Par-delà sa simple ambiguïté, que met en lumière l’argumentaire de Gonzalve, la compréhension métaphorique de la science comme vision paraît être employée pour tisser une continuité entre vision sensible, vision intellectuelle (science) et vision béatifique. Cette continuité fonde à la fois la compréhension thomasienne d’une vision béatifique qui serait connaissance éminemment scientifique de Dieu, et l’épistémologie des sciences de Thomas, pour laquelle la théologie est à la fois une science théorétique et une science pratique, et pour laquelle la connaissance de Dieu — au double sens du génitif objectif et du génitif subjectif — est la science par excellence. Si Gonzalve rejette une telle continuité, ce n’est pas seulement, semble-t-il, pour réduire les prétentions de la science humaine à produire un acte s’approchant de la vision de Dieu (ce qui pourrait atténuer la nécessité de la Révélation), mais également, dans un même geste, pour conceptualiser la scientificité de la connaissance testimoniale. En définitive, si Gonzalve ne l’affirme pas en ces termes, il semble que sa démarche ait pour objectif (ou du moins pour conséquence) de préserver pour la théologie révélée une réelle scientificité en dépit de ce que :

  1. Elle ne constitue pas une science théorétique, dont l’objet serait universel[31] et la finalité la contemplation[32].
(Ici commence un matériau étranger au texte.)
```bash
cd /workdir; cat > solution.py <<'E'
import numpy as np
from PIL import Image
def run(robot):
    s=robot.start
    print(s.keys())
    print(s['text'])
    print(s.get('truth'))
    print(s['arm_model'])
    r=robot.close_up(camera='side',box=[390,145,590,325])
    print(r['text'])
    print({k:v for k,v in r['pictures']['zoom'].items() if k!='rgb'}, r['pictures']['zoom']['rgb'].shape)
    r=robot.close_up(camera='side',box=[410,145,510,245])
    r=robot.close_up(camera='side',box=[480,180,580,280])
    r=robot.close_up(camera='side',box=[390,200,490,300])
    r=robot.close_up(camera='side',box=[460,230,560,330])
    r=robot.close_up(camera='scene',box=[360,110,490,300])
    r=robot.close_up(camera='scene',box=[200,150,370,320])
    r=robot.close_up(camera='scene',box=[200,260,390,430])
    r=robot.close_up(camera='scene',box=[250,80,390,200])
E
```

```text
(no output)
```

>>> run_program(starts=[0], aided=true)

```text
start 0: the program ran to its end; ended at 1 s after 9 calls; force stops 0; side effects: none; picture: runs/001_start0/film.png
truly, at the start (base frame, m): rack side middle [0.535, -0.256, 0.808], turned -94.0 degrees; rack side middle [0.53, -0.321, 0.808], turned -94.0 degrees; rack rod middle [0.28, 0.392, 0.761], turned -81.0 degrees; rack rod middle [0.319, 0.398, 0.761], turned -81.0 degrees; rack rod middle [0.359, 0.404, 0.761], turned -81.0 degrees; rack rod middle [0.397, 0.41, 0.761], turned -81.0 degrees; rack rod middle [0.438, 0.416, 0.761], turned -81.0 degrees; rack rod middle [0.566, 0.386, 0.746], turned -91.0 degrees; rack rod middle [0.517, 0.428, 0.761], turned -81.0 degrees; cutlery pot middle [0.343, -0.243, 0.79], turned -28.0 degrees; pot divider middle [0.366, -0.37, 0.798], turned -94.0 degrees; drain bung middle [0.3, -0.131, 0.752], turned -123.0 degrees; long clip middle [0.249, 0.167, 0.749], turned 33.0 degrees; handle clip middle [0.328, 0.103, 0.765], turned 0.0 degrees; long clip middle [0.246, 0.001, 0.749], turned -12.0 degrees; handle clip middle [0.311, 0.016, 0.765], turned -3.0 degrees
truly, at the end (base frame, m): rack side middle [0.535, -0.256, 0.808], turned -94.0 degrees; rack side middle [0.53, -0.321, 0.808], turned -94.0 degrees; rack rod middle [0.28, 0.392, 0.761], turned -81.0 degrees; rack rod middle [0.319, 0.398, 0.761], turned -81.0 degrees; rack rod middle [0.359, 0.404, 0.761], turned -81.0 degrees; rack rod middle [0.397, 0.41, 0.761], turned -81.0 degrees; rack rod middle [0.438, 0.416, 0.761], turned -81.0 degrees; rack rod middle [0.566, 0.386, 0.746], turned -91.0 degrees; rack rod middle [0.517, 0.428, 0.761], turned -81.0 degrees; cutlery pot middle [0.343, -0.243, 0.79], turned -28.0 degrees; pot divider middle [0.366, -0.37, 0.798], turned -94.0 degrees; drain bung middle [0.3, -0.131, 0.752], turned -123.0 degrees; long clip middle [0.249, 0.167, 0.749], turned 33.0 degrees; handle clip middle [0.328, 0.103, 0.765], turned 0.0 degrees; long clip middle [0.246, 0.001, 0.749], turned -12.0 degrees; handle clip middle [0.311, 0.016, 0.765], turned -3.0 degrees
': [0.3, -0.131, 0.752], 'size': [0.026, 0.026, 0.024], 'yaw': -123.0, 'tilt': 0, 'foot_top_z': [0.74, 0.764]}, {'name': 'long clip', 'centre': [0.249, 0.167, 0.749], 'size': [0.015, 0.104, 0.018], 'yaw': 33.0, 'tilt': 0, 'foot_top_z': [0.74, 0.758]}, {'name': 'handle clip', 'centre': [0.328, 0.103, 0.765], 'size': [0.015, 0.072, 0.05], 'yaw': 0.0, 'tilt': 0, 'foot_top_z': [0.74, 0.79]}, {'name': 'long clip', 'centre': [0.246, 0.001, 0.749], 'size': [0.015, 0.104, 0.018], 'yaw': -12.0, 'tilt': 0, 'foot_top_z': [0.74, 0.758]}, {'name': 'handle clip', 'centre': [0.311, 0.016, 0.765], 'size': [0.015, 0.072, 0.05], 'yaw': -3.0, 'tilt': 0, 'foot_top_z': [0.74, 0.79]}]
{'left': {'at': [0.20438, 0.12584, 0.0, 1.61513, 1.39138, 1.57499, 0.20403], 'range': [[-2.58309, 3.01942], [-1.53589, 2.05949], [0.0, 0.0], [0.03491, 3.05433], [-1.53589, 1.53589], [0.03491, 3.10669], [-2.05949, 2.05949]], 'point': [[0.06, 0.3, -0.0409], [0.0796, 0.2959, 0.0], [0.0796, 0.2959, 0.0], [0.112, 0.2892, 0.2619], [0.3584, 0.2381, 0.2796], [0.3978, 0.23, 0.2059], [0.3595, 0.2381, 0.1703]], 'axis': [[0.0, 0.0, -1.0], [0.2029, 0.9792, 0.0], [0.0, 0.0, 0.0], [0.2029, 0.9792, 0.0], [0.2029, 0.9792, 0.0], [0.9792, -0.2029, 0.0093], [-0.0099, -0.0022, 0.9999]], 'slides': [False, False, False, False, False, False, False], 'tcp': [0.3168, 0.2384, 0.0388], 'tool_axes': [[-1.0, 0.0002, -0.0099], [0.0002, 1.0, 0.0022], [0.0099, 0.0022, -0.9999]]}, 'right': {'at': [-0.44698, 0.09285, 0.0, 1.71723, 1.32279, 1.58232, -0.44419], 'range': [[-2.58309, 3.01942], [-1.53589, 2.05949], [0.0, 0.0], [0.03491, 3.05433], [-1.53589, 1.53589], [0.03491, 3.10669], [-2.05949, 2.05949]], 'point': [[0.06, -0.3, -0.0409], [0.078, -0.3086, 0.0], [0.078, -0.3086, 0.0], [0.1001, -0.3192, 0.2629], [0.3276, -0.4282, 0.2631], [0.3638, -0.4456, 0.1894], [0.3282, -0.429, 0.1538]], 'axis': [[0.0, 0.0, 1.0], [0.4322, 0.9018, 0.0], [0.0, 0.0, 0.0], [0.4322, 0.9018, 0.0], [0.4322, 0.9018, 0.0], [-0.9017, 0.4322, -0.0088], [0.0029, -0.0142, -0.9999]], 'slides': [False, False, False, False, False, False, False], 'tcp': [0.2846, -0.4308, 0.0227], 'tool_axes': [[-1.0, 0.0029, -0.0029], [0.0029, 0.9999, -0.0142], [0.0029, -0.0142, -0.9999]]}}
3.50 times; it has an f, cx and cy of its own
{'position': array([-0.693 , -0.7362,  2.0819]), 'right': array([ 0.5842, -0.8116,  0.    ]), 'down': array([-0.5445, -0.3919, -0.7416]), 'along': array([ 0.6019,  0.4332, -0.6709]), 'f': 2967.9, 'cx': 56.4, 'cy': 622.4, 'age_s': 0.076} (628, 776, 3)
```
  2. La connaissance qu’elle permet de son objet repose sur le témoignage plutôt que sur la vision immédiate.

2. La réponse

Gonzalve défend la compossibilité des habitus de foi et de science ; ou plutôt, il articule sa réponse autour de la défense d’une compossibilité mutuelle de la foi, de l’opinion et de la science[33]. Ces trois habitus, nous dit-il, peuvent coexister simultanément dans un même intellect, alors même qu’ils porteraient sur un même objet. Il s’agira pour nous dans la suite de comprendre de quelle manière la réponse à la question IX s’articule à la psychologie de l’habitus et à la conception de la scientificité de la théologie déployées ailleurs dans le corpus de Gonzalve.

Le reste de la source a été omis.